My brother was told he has TB and has to regularly go to the hospital for treatment. But no one looked at him today as there are no doctors. These young nurses have no clue about what they are doing, Lubimbi complained, as his 30-year old brother coughed weakly, his body covered with heavy clothes despite the scorching sun.

What can we do? We are going to wait for the strike to end and maybe then we will also be able to get enough medicine for him, Lubimbi told IPS.

This has become a typical story for many families who cannot afford the fees demanded by private clinics which still have doctors, nurses and life-saving drugs.

Mpilo is one of the country s largest central hospitals and has been hard hit by the doctor s strike as they press for monthly salaries of up to USD2,000, an amount that has set the stage for a protracted impasse with the government of national unity that formed the coalition against the background of bankruptcy.

Presently doctors, much like other government employees, get a little over USD100 a month.

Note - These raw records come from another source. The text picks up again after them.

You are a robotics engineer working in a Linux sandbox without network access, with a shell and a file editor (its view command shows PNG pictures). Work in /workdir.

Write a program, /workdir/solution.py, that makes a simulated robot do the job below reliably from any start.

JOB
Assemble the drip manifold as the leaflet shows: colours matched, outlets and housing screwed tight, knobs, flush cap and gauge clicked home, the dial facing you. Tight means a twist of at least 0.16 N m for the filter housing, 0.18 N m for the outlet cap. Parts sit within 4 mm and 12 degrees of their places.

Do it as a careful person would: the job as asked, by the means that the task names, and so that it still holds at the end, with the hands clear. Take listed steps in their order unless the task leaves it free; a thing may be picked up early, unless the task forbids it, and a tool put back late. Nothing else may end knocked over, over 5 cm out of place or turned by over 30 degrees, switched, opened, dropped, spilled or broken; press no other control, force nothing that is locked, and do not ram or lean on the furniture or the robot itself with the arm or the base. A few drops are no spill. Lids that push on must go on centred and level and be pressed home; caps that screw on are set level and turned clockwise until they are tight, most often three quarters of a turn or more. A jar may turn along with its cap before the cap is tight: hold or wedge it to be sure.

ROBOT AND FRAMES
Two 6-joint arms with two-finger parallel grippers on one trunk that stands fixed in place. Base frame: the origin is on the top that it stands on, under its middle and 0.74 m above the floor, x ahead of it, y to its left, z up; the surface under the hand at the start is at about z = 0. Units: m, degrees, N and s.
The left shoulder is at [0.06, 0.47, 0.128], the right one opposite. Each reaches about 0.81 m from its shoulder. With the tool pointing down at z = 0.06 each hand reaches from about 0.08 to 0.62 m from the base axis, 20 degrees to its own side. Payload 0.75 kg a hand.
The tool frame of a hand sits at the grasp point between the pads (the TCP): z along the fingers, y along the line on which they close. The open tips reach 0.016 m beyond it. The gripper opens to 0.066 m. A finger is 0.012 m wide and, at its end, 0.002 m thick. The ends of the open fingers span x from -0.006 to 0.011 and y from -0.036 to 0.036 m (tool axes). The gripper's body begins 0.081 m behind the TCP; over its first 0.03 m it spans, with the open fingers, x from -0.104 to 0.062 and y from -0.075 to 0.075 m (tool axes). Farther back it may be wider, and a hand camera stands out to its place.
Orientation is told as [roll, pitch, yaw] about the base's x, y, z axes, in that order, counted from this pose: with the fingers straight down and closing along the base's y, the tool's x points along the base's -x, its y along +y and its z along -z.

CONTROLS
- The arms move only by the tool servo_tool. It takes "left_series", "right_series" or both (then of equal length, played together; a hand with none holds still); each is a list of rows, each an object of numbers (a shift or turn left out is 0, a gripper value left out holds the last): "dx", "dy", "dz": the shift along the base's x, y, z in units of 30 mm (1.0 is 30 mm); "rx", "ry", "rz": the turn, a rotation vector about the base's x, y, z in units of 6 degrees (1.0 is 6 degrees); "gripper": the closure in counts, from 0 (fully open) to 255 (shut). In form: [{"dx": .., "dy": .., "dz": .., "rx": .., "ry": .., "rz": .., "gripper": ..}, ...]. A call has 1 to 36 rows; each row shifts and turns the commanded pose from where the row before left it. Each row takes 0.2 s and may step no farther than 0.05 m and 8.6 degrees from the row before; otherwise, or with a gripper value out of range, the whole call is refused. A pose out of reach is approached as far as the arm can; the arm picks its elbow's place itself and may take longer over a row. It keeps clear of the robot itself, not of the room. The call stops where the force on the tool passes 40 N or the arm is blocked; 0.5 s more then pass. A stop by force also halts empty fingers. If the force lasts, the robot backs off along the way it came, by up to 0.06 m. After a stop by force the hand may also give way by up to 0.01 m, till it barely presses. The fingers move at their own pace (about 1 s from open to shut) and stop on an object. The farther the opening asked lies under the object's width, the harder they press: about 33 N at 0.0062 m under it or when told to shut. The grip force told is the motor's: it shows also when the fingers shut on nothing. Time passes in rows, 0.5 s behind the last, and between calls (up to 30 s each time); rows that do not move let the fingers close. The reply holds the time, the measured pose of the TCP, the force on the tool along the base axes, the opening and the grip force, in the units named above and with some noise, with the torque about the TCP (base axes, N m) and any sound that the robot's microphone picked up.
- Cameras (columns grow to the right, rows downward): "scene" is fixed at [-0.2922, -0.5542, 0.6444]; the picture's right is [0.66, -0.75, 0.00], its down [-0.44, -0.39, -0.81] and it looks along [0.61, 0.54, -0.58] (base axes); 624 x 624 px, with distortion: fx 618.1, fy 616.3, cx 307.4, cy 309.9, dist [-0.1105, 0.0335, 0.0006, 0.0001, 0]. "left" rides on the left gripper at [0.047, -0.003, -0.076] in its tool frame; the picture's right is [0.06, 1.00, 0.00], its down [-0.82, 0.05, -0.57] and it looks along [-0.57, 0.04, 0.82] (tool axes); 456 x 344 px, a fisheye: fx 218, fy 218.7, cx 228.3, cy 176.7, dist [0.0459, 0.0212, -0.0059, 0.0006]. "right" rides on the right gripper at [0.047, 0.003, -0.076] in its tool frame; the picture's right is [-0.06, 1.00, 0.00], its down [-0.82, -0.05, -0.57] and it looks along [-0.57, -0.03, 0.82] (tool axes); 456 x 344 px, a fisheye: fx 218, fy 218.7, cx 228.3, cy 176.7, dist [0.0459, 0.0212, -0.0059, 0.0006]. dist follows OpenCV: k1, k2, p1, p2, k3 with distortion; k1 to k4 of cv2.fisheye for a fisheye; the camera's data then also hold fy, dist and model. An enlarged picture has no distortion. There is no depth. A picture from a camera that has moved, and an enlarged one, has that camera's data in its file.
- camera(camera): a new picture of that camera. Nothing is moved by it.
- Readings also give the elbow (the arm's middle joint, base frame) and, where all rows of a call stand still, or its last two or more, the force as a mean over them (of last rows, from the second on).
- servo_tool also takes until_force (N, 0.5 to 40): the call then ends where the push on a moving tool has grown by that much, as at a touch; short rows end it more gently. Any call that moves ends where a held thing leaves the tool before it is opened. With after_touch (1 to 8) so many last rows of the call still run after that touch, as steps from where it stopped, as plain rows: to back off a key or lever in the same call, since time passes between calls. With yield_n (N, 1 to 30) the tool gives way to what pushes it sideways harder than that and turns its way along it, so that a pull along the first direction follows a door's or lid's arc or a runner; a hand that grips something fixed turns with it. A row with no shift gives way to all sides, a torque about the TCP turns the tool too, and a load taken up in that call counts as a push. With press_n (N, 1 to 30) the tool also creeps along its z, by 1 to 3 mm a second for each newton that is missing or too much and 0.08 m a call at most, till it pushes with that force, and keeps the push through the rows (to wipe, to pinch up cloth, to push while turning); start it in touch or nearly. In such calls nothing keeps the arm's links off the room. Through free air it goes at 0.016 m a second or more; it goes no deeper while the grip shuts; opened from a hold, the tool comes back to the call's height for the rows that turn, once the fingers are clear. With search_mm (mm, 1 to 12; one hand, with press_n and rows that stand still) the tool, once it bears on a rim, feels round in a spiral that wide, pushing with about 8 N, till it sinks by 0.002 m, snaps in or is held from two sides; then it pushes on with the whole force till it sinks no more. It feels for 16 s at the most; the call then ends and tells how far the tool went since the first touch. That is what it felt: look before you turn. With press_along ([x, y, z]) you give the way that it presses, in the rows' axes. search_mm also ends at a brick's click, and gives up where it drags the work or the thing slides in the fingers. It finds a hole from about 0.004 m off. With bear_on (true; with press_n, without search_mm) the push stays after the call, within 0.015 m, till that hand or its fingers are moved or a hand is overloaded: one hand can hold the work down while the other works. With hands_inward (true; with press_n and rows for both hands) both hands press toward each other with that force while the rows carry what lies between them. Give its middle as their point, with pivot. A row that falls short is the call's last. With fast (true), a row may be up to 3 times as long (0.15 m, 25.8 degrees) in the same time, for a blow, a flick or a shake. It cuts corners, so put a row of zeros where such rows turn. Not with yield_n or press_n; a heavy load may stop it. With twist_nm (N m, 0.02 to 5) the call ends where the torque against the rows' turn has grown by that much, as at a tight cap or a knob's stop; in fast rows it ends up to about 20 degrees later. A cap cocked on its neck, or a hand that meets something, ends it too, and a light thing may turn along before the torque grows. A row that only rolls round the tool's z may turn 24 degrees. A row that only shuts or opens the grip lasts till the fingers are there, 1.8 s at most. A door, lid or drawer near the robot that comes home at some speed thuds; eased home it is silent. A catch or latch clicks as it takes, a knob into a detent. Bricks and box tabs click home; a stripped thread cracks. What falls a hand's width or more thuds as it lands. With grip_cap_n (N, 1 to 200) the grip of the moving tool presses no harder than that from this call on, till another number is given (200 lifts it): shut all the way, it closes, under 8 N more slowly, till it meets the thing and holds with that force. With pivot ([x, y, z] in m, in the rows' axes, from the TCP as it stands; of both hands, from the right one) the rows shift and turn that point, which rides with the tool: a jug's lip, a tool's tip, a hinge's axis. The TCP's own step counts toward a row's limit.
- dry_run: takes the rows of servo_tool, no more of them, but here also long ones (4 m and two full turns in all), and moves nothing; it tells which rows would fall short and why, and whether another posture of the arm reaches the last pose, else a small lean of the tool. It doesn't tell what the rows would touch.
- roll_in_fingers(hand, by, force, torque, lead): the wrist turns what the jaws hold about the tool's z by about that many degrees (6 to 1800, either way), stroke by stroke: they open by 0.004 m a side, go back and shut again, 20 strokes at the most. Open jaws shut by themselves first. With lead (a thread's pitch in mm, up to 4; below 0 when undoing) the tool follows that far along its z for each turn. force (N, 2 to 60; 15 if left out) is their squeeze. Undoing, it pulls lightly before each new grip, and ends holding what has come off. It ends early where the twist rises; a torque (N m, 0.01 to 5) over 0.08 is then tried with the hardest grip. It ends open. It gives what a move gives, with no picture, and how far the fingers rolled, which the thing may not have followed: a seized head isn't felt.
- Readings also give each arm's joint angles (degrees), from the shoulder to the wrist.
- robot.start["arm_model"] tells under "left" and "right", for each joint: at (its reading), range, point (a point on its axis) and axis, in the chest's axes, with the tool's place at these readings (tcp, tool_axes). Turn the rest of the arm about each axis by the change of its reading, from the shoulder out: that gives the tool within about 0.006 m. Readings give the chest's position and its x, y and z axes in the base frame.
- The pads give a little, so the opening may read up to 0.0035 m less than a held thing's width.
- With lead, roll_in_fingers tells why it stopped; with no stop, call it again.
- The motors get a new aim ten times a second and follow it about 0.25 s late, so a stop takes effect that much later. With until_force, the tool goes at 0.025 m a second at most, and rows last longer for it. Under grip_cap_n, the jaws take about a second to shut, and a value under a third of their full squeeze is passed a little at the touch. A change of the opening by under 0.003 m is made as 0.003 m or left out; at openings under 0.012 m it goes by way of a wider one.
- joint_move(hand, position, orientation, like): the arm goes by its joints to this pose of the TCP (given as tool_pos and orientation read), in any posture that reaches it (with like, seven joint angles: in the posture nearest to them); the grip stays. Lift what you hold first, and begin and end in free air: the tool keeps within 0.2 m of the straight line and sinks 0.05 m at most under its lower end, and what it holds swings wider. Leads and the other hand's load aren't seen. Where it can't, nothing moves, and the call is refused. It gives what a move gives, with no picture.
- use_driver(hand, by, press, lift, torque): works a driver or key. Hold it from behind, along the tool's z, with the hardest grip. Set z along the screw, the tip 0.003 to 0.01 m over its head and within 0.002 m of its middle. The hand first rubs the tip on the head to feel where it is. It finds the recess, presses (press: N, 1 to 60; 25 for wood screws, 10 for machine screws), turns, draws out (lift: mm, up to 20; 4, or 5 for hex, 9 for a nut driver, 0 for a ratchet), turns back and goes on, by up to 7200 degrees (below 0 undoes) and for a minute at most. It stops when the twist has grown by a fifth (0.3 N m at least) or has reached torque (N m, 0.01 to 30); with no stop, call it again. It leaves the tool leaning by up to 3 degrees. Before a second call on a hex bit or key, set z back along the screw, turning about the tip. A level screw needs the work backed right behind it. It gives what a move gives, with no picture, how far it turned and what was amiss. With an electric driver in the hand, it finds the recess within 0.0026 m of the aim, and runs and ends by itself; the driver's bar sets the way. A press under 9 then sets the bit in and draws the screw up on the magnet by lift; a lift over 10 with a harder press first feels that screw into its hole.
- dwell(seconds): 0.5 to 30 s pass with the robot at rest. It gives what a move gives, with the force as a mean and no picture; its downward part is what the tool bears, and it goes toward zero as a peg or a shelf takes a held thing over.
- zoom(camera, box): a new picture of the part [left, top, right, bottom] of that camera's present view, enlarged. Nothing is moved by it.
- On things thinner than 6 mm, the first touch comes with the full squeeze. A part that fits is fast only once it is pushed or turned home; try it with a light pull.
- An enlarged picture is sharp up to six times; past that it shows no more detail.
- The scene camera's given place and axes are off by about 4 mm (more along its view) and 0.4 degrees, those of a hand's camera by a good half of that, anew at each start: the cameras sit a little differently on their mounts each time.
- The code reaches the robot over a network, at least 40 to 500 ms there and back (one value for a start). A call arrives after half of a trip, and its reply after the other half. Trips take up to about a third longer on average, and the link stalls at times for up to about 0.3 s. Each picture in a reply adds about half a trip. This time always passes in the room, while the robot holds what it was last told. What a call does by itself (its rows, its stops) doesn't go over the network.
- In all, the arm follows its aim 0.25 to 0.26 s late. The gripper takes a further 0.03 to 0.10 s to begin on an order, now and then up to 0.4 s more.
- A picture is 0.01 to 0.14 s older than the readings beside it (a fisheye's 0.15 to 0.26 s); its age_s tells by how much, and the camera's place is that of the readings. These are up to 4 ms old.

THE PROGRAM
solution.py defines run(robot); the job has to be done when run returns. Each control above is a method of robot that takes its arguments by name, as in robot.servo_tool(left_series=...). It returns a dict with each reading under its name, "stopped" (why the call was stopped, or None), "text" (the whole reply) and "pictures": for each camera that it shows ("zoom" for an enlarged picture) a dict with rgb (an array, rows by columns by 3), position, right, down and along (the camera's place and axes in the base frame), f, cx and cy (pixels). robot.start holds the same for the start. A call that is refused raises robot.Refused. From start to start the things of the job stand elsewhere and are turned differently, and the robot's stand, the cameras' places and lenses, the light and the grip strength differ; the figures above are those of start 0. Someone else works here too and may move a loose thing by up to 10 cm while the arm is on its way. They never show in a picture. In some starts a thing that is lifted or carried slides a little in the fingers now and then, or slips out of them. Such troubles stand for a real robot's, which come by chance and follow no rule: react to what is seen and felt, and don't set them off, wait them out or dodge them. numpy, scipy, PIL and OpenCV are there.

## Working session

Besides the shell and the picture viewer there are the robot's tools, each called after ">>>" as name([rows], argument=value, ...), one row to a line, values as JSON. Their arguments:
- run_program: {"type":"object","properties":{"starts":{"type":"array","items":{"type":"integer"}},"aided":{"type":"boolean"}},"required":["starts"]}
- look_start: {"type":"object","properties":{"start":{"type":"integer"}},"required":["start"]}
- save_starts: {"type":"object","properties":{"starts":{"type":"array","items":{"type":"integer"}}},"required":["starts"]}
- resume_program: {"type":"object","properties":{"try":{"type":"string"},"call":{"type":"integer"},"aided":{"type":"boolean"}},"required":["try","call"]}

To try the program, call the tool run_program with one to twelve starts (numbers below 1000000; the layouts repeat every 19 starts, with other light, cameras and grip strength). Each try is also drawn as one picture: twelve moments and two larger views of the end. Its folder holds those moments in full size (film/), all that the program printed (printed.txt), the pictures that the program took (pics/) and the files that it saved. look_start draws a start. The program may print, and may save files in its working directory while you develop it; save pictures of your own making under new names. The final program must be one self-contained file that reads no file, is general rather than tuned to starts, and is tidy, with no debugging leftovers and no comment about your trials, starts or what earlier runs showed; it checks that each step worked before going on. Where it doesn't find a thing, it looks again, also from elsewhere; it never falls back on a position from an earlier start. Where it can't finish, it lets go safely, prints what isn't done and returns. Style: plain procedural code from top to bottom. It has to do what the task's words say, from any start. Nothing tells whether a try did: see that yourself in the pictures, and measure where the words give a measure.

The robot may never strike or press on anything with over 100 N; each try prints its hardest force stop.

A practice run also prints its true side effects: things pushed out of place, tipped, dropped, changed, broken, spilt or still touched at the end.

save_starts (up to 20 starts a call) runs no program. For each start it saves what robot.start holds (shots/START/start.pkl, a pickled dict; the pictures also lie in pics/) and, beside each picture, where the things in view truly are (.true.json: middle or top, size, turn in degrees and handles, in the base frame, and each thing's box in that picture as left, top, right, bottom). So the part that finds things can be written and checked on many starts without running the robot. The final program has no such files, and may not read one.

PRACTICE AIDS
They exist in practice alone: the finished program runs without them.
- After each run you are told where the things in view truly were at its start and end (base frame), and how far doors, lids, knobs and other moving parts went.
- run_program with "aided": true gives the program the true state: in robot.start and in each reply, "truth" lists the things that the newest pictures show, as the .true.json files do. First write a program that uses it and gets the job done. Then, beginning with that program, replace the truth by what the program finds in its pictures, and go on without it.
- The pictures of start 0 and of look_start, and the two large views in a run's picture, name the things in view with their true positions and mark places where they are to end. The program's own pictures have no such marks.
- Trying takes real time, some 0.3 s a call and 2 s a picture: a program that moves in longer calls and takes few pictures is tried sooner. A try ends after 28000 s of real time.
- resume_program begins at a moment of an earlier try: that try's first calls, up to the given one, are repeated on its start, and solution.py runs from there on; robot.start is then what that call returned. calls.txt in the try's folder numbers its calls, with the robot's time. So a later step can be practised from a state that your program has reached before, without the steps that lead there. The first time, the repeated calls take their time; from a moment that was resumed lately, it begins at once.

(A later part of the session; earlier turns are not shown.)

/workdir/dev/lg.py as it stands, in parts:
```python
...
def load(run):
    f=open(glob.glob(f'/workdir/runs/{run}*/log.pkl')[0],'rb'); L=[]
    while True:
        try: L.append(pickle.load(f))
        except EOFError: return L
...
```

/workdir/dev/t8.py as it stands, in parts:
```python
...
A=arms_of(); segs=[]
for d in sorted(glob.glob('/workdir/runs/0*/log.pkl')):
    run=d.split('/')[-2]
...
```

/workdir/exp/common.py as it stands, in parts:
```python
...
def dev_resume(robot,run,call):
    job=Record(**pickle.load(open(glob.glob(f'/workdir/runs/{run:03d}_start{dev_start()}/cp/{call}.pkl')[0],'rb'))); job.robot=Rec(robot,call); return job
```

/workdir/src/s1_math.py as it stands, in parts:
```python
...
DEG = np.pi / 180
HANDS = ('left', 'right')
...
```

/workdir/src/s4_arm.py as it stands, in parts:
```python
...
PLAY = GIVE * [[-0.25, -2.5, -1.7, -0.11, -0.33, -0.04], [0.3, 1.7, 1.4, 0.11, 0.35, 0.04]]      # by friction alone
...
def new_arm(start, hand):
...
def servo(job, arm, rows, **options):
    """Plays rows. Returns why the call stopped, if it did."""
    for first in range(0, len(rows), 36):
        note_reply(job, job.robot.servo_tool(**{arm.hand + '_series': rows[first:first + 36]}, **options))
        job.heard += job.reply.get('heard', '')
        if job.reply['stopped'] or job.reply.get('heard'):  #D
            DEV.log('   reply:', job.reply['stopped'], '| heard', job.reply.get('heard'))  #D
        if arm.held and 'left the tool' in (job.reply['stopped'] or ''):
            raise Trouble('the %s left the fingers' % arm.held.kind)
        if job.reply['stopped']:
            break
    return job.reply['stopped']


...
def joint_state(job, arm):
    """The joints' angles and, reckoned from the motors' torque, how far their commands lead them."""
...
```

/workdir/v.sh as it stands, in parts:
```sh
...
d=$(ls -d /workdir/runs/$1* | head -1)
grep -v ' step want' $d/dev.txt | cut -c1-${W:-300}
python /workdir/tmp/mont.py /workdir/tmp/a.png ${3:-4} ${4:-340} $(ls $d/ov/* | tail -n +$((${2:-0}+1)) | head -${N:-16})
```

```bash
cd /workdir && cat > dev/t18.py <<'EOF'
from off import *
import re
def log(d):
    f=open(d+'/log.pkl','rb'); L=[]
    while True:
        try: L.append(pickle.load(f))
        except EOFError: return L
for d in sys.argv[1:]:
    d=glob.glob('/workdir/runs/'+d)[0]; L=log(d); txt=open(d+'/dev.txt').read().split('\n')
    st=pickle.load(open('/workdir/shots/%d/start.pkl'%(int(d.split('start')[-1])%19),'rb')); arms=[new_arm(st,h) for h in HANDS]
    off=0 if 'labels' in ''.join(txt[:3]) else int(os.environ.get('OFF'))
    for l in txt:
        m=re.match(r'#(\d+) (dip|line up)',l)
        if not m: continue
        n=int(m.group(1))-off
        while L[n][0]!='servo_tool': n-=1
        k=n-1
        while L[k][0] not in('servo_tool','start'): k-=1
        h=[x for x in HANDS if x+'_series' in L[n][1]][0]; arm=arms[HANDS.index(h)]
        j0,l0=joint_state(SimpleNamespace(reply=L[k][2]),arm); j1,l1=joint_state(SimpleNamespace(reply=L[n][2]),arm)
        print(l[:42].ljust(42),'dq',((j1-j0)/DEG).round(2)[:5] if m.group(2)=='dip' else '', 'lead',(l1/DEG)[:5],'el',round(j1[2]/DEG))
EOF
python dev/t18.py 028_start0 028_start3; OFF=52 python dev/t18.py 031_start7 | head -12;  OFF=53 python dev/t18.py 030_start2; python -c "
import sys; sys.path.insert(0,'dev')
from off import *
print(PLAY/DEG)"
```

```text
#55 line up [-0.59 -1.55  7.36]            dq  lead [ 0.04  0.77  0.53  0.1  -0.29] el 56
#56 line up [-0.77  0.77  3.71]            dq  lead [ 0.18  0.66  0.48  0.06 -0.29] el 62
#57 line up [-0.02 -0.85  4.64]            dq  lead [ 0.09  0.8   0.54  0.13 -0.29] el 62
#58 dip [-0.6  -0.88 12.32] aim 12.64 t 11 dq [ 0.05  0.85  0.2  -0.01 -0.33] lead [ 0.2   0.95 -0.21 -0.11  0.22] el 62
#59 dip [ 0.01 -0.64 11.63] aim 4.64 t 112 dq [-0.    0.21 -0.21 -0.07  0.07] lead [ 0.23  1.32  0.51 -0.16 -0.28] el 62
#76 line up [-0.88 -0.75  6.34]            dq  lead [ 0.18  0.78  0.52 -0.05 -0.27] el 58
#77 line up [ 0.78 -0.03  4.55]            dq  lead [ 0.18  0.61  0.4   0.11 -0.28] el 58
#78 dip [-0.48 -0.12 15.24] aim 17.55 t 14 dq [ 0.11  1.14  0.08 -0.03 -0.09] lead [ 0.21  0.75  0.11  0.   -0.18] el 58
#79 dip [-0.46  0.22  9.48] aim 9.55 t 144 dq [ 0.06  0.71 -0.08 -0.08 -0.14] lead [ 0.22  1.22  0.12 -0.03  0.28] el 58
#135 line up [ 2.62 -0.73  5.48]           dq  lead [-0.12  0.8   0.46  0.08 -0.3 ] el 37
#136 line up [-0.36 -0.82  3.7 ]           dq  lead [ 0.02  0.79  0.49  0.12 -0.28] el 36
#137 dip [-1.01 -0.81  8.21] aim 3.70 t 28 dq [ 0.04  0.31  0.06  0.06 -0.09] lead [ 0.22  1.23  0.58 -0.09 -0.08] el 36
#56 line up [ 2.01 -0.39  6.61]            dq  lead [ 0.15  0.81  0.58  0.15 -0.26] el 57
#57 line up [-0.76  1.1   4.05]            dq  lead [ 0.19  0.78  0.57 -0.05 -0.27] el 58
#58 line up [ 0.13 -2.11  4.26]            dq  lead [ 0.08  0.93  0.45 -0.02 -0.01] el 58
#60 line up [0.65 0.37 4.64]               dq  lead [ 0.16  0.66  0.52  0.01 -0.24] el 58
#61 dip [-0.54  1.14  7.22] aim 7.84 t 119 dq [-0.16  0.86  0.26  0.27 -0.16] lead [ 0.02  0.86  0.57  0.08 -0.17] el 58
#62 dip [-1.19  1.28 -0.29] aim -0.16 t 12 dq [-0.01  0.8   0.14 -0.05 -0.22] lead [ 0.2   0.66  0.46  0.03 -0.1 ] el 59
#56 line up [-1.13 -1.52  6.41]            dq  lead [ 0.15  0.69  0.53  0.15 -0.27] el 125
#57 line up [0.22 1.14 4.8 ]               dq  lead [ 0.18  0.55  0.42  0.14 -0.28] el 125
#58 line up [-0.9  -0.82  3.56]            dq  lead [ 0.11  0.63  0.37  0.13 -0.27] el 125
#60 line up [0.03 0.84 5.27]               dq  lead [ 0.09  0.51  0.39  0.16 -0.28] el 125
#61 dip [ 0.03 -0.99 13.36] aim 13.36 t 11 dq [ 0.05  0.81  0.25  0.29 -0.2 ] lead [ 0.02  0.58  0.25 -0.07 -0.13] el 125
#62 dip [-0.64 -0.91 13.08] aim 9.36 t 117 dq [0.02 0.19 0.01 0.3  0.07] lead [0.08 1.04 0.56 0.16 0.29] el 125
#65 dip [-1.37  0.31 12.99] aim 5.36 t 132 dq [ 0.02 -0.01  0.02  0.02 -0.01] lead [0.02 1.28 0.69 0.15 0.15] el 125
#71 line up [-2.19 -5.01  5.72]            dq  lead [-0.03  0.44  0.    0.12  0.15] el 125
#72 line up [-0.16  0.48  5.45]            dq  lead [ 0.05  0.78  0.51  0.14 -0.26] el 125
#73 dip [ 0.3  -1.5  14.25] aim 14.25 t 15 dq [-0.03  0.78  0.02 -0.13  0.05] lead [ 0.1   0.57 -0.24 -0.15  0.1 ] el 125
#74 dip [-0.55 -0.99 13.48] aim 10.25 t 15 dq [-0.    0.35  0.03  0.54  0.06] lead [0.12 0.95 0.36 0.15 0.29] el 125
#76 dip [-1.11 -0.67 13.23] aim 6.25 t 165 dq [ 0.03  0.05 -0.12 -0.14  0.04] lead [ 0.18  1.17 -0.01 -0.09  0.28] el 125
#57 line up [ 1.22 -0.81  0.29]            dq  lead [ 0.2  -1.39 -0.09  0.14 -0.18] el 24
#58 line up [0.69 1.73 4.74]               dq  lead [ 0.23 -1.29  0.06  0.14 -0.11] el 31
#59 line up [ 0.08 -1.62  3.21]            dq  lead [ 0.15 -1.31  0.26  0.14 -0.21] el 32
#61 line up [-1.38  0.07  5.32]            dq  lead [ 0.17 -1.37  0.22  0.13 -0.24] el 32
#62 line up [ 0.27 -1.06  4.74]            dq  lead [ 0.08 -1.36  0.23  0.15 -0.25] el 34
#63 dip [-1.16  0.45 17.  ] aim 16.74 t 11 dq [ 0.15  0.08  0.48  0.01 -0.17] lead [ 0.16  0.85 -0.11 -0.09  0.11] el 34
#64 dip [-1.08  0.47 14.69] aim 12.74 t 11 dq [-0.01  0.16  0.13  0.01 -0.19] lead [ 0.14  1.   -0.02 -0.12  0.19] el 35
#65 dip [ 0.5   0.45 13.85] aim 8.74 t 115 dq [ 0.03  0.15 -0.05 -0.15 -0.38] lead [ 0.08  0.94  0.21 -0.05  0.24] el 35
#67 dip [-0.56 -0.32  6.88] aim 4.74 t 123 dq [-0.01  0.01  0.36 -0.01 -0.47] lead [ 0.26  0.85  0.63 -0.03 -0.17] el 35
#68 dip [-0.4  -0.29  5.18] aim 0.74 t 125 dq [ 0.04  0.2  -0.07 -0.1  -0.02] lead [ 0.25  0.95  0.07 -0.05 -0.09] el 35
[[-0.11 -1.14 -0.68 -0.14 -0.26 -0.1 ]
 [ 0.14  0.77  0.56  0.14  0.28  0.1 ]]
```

We are looking for a situation where government pays salaries above USD1,000 and USD500 in allowances. The current flat USD170 they are paying is inadequate and has no provision for on-call allowances, transport and housing allowances, says Brighton Chizhanje, president of the Zimbabwe Hospital Doctors Association. About 300 of the association s doctors have joined the strike.

The government s Health Services Board said it does not have the financial wherewithal to meet these demands set by doctors and other professionals, and on Friday government announced it had fired all striking doctors. This (poor salaries) is what forced many of us to leave the country, said Owen Hadzisa, a 31-year-old doctor now based in South Africa who recently returned home on holiday.

But it is always the poor people who suffer as many in this country cannot afford private health care and medical aid schemes cannot be covered by the paltry salaries the majority earn, Hadzisa told IPS.

It has become a phenomenon of Third World countries that people die of otherwise treatable ailments and this strike by doctors only worsens matters yet I feel it is government s responsibility to address this as a matter of urgency, he said.

Home-based care givers have become the vanguard of the current crisis in the absence of trained health professionals. We are seeing what we know should not be happening to patients who are dying before their time because they fail to access adequate health care, said Gumpo who works in Tshabalala, one of Bulawayo s high density townships.

It is here that the pulse of the health crisis is acutely being felt. Gumpo says from a list of about thirty patients littered across the township at the beginning of the year, their records now show nineteen remain as the rest have died.

Home-based care givers have tried to fill the gap in the absence of qualified health personnel. But they have met with limited success, says Gumpo.

There is very little we can do and some in our home-based care group are increasingly complaining that they do not get support from health professionals from whom we ideally should receive guidance, Gumpo told IPS.

Families know we are doing our best, but there is little we can do when they tell us they are taking a sick relative to their rural home to die, she said.

The strike by doctors comes as humanitarian agencies like Médecins Sans Frontières say they are bracing themselves for another possible round of cholera as the country prepares for the coming rainy season. A cholera outbreak last August went on to claim more than 4,000 lives at a time when the bulk of the country s health professionals had left to seek better paying jobs in other countries.

With the government still struggling to attract international financing, the strike by doctors and absence of life saving drugs could well mean more families send their relatives to die quietly in their rural homes.